Анна стояла не двигаясь, с опущенным взором. Значит, шаг, на который она решилась с таким трудом, оказался напрасным. Раймонд остался, и грозившая ему опасность также не исчезла. Перед охватившим Анну ужасом все другие чувства отступили на второй план. Да, она добилась того, что, будучи проклят и осужден, Раймонд снова вступил в жизнь, но какой ценой!
Дверь снова отворилась, и на пороге показался Пауль Верденфельс.

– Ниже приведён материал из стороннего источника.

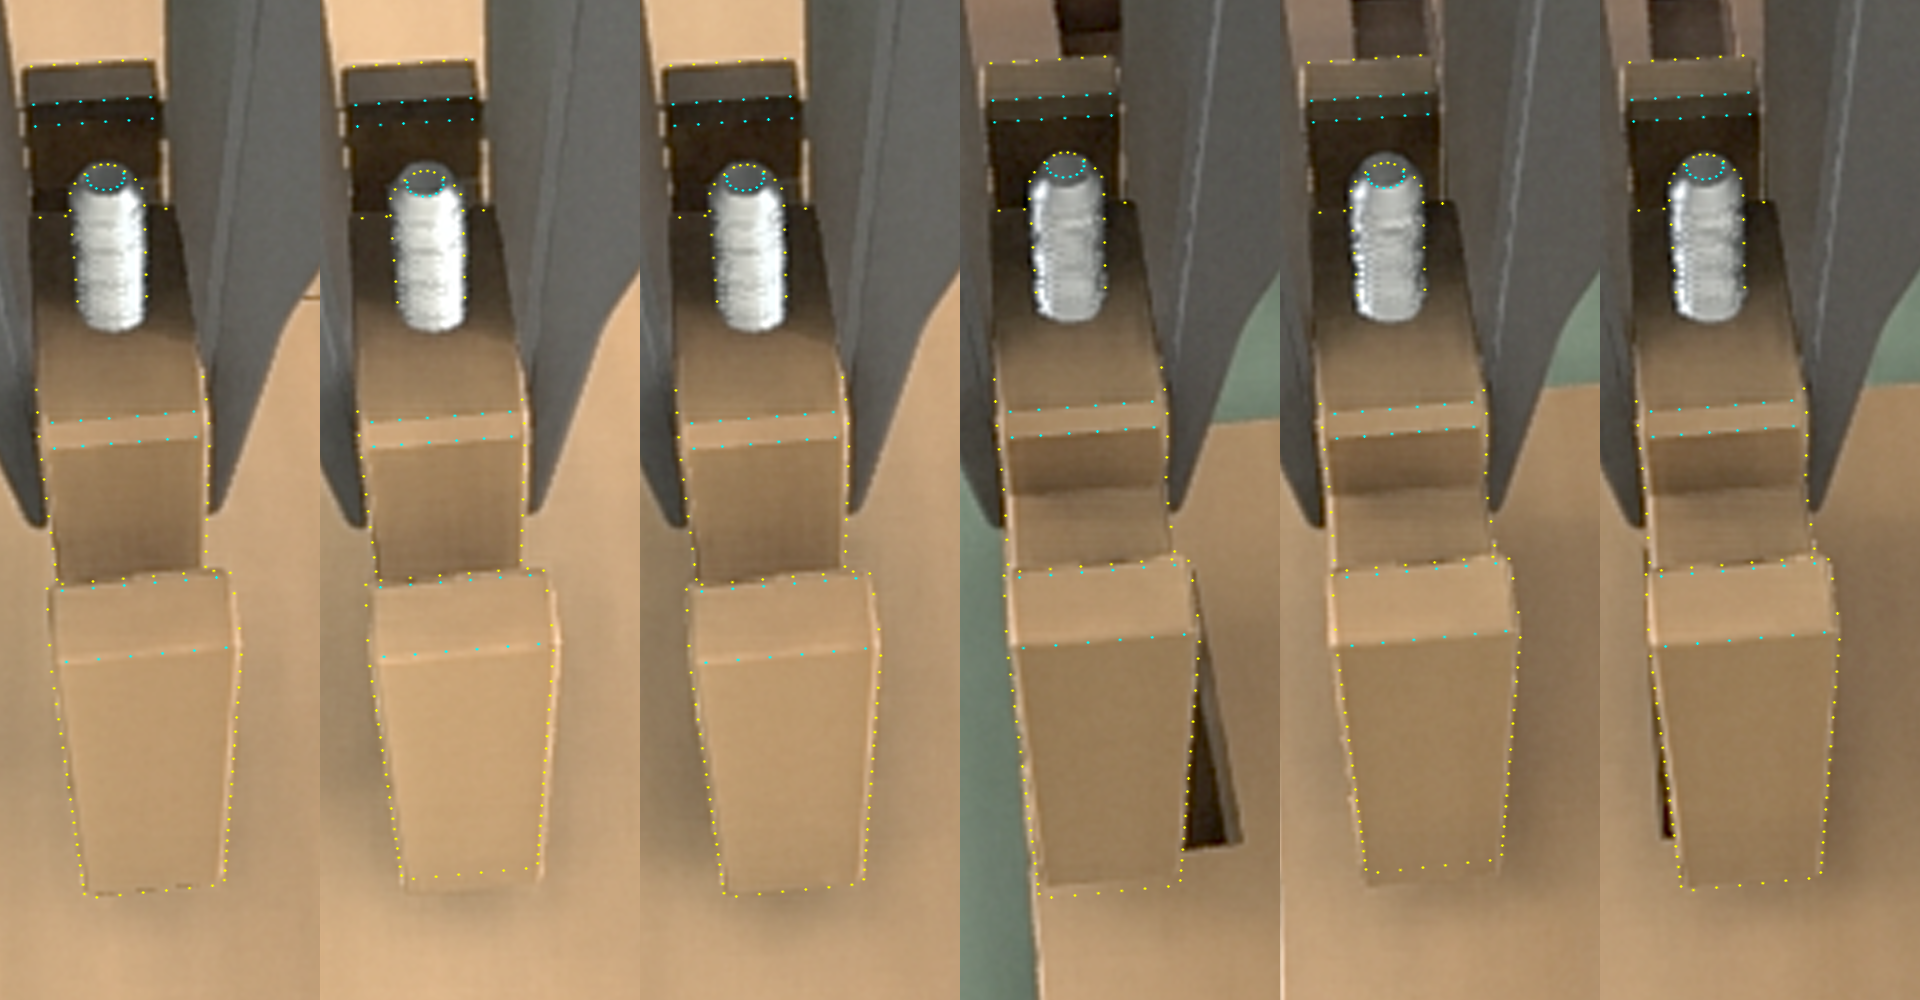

— Мой дядя собирается уезжать, — сказал он с вежливым поклоном, в котором чувствовалась какая-то отчужденность, — и я хотел проститься с вами.
Анна взглянула на него, и в ее голове вдруг созрело решение. Она жестом пригласила молодого человека войти и произнесла:
— Господин Верденфельс, прошу вас, войдите на несколько минут.
Пауль повиновался, и его взор с тревогой устремился на молодую женщину: он увидел, как она бледна и взволнована.
— Недавно я была невольной свидетельницей вашего разговора с пастором Вильмутом, — начала она. — Вы тогда высказали намерение при теперешних угрожающих обстоятельствах оставаться в Верденфельсе возле дяди. Вы сдержите свое слово, неправда ли?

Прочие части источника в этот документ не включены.